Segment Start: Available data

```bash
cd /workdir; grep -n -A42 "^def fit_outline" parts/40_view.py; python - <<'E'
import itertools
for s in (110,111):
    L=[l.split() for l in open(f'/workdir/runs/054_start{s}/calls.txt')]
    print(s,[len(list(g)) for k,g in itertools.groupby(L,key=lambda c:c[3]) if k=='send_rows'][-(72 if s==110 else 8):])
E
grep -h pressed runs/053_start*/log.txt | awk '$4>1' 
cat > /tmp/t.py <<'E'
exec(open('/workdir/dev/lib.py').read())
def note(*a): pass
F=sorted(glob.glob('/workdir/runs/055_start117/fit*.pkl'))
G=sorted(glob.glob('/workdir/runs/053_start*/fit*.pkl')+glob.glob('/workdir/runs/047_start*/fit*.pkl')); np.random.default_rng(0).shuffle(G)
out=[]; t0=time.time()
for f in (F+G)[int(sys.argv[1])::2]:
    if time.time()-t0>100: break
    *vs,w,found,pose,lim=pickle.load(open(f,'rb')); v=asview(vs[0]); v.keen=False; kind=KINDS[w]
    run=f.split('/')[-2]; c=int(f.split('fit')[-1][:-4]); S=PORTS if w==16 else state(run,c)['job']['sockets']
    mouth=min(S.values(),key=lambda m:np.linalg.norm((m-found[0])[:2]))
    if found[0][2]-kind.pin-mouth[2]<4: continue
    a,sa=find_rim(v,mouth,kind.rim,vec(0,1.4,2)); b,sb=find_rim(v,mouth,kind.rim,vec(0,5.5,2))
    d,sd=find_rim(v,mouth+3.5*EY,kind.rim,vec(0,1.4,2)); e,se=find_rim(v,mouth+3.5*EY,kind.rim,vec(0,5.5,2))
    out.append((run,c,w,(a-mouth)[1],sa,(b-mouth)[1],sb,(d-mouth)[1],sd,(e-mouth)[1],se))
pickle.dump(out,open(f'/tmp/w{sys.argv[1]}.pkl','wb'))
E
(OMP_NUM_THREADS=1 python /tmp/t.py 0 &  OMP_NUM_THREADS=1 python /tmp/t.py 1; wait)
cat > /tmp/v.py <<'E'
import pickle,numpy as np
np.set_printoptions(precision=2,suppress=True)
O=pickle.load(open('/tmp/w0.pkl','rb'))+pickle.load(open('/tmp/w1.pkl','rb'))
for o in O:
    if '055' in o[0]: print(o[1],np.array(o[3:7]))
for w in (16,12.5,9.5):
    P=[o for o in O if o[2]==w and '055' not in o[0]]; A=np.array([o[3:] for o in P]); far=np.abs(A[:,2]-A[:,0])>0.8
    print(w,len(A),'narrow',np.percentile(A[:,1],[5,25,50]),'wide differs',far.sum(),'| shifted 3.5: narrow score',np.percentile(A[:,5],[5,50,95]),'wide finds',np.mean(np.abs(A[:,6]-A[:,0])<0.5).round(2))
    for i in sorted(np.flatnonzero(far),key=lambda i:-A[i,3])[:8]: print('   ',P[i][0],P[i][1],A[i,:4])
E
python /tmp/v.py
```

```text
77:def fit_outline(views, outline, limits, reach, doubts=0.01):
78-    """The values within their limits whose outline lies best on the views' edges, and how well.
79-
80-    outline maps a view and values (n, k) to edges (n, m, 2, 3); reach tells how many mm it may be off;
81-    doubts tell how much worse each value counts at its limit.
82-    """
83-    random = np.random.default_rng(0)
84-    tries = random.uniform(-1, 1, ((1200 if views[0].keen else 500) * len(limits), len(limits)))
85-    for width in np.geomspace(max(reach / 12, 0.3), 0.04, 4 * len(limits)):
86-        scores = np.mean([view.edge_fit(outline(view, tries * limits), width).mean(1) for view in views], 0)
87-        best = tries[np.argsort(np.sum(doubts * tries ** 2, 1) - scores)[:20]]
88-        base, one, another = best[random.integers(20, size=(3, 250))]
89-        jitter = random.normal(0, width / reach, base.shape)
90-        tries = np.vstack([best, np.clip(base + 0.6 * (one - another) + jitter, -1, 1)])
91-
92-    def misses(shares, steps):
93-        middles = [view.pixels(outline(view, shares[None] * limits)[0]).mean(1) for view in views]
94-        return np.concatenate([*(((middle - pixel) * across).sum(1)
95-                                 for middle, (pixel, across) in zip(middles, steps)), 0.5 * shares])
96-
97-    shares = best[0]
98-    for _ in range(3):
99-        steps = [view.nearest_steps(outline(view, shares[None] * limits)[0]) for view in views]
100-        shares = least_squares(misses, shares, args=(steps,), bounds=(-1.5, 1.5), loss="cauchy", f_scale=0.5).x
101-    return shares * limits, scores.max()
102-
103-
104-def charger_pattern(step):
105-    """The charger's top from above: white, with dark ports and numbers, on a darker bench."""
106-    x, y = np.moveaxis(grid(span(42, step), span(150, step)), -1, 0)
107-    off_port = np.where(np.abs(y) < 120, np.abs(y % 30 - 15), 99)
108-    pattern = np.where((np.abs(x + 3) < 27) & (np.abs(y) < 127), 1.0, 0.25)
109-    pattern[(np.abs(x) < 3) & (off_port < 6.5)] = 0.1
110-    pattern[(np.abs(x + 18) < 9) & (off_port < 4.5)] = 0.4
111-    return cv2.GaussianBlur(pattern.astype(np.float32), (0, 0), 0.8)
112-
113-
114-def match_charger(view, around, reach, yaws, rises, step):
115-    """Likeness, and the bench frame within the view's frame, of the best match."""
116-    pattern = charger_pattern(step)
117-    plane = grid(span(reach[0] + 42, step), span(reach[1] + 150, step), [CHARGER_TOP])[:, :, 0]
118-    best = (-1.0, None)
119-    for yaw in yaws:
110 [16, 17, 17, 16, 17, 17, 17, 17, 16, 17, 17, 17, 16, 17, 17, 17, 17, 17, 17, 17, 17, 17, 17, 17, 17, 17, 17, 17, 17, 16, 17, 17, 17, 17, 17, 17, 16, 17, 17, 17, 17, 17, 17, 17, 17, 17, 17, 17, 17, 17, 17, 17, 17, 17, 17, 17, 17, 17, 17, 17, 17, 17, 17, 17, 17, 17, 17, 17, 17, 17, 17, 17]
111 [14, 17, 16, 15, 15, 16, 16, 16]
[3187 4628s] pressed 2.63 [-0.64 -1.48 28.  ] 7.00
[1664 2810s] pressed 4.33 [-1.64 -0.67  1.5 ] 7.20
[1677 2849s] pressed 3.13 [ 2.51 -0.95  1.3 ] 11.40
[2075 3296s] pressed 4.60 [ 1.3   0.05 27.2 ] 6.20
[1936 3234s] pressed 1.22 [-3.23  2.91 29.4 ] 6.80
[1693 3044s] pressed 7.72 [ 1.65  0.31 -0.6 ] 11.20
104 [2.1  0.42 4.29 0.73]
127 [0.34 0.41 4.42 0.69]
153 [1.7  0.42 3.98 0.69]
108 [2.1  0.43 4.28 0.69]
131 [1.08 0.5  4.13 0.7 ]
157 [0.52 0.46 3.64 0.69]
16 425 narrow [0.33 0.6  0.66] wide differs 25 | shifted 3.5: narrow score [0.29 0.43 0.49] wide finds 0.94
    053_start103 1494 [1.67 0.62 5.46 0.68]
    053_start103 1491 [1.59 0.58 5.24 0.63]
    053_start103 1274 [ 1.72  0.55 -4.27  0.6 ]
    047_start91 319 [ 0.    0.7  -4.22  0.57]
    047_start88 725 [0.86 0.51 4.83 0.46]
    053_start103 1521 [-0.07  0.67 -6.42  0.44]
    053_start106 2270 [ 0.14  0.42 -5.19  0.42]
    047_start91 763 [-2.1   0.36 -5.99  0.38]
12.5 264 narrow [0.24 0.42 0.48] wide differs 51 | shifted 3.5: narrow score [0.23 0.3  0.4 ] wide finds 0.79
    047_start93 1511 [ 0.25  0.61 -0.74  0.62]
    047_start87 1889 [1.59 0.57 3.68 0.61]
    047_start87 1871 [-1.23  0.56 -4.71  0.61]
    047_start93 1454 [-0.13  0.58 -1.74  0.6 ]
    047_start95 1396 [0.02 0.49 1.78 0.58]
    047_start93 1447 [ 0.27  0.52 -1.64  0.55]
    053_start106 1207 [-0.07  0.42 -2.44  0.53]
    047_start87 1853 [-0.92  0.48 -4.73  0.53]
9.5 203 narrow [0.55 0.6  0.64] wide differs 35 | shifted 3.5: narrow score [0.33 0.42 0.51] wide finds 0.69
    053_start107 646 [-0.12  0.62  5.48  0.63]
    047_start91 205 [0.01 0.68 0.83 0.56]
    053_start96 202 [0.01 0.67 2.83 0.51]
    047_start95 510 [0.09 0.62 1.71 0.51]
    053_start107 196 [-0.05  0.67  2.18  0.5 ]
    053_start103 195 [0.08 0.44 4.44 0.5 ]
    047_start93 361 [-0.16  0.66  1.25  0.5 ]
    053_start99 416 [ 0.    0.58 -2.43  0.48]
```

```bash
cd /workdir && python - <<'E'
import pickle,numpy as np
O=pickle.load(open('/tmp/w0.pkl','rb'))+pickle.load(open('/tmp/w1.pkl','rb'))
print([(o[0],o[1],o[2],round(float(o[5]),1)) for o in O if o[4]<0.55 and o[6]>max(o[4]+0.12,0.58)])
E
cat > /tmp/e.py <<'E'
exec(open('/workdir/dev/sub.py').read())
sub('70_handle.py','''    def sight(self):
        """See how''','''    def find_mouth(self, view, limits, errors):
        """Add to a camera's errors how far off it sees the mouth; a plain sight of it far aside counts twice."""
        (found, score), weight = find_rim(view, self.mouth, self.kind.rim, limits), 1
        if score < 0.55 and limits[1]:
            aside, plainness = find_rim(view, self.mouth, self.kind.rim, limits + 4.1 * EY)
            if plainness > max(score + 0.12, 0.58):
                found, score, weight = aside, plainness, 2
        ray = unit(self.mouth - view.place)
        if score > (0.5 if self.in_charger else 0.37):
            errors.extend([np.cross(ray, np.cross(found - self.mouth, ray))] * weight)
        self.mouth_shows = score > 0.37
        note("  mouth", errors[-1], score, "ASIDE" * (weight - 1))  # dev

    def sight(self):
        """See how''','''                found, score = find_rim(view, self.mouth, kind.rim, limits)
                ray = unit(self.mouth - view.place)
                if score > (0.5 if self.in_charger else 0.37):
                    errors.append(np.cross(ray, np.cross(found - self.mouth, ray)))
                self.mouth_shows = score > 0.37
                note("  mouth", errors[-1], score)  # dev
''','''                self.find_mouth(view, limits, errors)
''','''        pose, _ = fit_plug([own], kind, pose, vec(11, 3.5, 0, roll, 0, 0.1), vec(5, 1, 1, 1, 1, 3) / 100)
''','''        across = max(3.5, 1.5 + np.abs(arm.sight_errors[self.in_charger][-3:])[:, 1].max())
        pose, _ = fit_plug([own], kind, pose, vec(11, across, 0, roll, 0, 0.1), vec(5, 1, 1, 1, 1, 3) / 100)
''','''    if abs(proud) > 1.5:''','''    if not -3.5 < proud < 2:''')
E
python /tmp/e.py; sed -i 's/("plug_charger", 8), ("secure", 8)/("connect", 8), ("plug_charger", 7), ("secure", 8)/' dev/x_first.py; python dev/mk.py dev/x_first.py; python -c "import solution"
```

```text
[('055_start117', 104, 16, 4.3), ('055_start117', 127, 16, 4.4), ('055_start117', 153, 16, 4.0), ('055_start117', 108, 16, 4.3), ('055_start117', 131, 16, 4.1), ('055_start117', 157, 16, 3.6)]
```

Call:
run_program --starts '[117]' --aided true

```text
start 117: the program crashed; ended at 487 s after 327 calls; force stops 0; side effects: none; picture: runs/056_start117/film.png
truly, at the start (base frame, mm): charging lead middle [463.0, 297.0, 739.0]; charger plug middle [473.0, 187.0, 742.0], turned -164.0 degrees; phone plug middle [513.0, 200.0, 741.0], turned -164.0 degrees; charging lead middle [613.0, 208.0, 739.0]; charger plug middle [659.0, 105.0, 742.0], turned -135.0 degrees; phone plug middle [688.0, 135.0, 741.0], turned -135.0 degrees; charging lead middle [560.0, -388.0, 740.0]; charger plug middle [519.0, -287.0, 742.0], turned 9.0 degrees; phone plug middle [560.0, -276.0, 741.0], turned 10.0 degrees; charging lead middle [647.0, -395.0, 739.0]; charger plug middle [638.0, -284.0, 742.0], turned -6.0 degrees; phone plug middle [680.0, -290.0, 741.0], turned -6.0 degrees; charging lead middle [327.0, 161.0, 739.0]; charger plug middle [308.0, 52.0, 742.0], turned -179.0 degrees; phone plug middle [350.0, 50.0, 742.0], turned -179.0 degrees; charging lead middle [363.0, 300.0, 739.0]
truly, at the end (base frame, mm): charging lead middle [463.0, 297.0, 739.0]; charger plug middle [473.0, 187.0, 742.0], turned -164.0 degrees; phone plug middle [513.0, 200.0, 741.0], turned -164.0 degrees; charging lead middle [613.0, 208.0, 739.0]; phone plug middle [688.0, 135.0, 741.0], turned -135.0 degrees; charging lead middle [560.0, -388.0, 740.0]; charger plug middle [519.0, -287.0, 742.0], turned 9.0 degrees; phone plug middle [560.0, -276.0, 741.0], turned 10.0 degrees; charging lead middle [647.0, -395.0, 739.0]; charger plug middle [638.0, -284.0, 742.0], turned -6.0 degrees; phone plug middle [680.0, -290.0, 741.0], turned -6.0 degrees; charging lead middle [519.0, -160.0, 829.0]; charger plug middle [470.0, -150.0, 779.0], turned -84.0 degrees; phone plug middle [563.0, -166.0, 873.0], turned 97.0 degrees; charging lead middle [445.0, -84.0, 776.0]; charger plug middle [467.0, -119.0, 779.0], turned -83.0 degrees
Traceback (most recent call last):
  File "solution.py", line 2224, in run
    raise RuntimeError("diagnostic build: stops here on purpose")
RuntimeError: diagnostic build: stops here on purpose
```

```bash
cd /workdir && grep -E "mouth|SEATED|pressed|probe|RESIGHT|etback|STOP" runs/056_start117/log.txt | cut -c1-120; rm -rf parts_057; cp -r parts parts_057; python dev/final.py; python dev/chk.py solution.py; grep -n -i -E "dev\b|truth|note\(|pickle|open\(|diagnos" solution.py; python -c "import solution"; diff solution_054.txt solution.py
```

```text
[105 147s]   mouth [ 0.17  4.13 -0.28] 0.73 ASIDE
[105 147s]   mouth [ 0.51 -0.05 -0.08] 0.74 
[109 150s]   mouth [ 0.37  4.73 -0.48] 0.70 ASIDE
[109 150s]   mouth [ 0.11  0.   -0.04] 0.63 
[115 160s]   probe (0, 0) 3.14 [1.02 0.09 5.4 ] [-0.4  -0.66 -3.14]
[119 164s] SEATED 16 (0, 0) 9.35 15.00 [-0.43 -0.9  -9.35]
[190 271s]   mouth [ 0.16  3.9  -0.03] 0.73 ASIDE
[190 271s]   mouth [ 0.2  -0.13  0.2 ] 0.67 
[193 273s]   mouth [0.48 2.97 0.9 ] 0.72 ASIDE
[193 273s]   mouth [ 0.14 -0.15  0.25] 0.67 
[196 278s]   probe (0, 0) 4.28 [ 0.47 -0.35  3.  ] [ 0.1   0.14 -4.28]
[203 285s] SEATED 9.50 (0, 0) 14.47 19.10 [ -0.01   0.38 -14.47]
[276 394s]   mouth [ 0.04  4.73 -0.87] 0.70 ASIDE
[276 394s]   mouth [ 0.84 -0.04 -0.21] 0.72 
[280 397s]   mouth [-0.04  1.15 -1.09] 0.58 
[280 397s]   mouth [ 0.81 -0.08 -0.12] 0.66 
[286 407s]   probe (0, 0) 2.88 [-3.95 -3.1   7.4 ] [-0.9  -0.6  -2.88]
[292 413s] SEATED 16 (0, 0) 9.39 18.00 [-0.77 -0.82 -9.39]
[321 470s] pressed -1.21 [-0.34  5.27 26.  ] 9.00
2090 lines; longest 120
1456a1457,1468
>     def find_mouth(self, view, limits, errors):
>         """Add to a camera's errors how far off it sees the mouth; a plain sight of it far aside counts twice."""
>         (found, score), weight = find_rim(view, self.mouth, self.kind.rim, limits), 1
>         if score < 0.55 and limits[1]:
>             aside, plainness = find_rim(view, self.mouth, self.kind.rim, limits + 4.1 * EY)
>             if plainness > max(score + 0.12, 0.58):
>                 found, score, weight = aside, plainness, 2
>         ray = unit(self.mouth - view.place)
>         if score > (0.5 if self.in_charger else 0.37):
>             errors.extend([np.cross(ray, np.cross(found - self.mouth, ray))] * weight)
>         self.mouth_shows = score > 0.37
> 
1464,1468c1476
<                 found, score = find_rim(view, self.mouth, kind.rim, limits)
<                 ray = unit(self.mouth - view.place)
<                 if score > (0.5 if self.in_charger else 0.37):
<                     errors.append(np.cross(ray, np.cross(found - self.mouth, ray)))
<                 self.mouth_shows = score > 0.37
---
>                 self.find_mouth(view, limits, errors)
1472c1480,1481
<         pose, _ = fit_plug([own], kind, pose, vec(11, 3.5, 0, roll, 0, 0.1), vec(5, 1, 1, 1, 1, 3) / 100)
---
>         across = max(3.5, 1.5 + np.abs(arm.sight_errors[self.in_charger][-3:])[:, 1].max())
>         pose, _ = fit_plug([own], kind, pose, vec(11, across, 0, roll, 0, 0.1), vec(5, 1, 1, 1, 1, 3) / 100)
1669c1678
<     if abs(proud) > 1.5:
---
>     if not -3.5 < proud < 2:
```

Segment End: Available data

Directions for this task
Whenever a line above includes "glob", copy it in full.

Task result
F=sorted(glob.glob('/workdir/runs/055_start117/fit*.pkl'))
G=sorted(glob.glob('/workdir/runs/053_start*/fit*.pkl')+glob.glob('/workdir/runs/047_start*/fit*.pkl')); np.random.default_rng(0).shuffle(G)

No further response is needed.